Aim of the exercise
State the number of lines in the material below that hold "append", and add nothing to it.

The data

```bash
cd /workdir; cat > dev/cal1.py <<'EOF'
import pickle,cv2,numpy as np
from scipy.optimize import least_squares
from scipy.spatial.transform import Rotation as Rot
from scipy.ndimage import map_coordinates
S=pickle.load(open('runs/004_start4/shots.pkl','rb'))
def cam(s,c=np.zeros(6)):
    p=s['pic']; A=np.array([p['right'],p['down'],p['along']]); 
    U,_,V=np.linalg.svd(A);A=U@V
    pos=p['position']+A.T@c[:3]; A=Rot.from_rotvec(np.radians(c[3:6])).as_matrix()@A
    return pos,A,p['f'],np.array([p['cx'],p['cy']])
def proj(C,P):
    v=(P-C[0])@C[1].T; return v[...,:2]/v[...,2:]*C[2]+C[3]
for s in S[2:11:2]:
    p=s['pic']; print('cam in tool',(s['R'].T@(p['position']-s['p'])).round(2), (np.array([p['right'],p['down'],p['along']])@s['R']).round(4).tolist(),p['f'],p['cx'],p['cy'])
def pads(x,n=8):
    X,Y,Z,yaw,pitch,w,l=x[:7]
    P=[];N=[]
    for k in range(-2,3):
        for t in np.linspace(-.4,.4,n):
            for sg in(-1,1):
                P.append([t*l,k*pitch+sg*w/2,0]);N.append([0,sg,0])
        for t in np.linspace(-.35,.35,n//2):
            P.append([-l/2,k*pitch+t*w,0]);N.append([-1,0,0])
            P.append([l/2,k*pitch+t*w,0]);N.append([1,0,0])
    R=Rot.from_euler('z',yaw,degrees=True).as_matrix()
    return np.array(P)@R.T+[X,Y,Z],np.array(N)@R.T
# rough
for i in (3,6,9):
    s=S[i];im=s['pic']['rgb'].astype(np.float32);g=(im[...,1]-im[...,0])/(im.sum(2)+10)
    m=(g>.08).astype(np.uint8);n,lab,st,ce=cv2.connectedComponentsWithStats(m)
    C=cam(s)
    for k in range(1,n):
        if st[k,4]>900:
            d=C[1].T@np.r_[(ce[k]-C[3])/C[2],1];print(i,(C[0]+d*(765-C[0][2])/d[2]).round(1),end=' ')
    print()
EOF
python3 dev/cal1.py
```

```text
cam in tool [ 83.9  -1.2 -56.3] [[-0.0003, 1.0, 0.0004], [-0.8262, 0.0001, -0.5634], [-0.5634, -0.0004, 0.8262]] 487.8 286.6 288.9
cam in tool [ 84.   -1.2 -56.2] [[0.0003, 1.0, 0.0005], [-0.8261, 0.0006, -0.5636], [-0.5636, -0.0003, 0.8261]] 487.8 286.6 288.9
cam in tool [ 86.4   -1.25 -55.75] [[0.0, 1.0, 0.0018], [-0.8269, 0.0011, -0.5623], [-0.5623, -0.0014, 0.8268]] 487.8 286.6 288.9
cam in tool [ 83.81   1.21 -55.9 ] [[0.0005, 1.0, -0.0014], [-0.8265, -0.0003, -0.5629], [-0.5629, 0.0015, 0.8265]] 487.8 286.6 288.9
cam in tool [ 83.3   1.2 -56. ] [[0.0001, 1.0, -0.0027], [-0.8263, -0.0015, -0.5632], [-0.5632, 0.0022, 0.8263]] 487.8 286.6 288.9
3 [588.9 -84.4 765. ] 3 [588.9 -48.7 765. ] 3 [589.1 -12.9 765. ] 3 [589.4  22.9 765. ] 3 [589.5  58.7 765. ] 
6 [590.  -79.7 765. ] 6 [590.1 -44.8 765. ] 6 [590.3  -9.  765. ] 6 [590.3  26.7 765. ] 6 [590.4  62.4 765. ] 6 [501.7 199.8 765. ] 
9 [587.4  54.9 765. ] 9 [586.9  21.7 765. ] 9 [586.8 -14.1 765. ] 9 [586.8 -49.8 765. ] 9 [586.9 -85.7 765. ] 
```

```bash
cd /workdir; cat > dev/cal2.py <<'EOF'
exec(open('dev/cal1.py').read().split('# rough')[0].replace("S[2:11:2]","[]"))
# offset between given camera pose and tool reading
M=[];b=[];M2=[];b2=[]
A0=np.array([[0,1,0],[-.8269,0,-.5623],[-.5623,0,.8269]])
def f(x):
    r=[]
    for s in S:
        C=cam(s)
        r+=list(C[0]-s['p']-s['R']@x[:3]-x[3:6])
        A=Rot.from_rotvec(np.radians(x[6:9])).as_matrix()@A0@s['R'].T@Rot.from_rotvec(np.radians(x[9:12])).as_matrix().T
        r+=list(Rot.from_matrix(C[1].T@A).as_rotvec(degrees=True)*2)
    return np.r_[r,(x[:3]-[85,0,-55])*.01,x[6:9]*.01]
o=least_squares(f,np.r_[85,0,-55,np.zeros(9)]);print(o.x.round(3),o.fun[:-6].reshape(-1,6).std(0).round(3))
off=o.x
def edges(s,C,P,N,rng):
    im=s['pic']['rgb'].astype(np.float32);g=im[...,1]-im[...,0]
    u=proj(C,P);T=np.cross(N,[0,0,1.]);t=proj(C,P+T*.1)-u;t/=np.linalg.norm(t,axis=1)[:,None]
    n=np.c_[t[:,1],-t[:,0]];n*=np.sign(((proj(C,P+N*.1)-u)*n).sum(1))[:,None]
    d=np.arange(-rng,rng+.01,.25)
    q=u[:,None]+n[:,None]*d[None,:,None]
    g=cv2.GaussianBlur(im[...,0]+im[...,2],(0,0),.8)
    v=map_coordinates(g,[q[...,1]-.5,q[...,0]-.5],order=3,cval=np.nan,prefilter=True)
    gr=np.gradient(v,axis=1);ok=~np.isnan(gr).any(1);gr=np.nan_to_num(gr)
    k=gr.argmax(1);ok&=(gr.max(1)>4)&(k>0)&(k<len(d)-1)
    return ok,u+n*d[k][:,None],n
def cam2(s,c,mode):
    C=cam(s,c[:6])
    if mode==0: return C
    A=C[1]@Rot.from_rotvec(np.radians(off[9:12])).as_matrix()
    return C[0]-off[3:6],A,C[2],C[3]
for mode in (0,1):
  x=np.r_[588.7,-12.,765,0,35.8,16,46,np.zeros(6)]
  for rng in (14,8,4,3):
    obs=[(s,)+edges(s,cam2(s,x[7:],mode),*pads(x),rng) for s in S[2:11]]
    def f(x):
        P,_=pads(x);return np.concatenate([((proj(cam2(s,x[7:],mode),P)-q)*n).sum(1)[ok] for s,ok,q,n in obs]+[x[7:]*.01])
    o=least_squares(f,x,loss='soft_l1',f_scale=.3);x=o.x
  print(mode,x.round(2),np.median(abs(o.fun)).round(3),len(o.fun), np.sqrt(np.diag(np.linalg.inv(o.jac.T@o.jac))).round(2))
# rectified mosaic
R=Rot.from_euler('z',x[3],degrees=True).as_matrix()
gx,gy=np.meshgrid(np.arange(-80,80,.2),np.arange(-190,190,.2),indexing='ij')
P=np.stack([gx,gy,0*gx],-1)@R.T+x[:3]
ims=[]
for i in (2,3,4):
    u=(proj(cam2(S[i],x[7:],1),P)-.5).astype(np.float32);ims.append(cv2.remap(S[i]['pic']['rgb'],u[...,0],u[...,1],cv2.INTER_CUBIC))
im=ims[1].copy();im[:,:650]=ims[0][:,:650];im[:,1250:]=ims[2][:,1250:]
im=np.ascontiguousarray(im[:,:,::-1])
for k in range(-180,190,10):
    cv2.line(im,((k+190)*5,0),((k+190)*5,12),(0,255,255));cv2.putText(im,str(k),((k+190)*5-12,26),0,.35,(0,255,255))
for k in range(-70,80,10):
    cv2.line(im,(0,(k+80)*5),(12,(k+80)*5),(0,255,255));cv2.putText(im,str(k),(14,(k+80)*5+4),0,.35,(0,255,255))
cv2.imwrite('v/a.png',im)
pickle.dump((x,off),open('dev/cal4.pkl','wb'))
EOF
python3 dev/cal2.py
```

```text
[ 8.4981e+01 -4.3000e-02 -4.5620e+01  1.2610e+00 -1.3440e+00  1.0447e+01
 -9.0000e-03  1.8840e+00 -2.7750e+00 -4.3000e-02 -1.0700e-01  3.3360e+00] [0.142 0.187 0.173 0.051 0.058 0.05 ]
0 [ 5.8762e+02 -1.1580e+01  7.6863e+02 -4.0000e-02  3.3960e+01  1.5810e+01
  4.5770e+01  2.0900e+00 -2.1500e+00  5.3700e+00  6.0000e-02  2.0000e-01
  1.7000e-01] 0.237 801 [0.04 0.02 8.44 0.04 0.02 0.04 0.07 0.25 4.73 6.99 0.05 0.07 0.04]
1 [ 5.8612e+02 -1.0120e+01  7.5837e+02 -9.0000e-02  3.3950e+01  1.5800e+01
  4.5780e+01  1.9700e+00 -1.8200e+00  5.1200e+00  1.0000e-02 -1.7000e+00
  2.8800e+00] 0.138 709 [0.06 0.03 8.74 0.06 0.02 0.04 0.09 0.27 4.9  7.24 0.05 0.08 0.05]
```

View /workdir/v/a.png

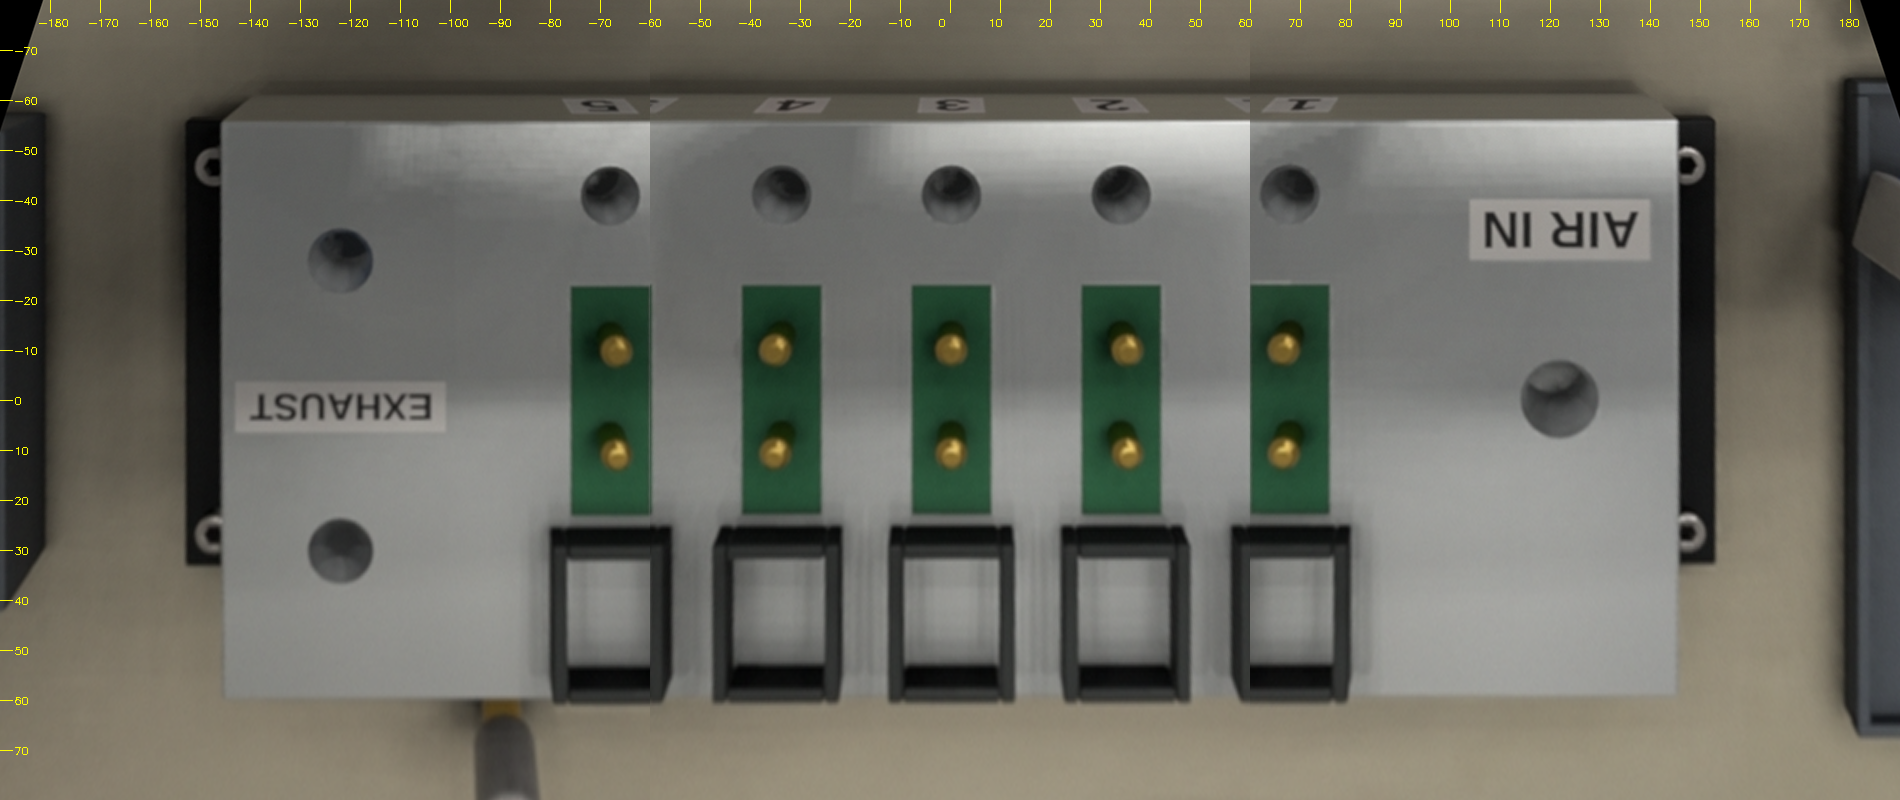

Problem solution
4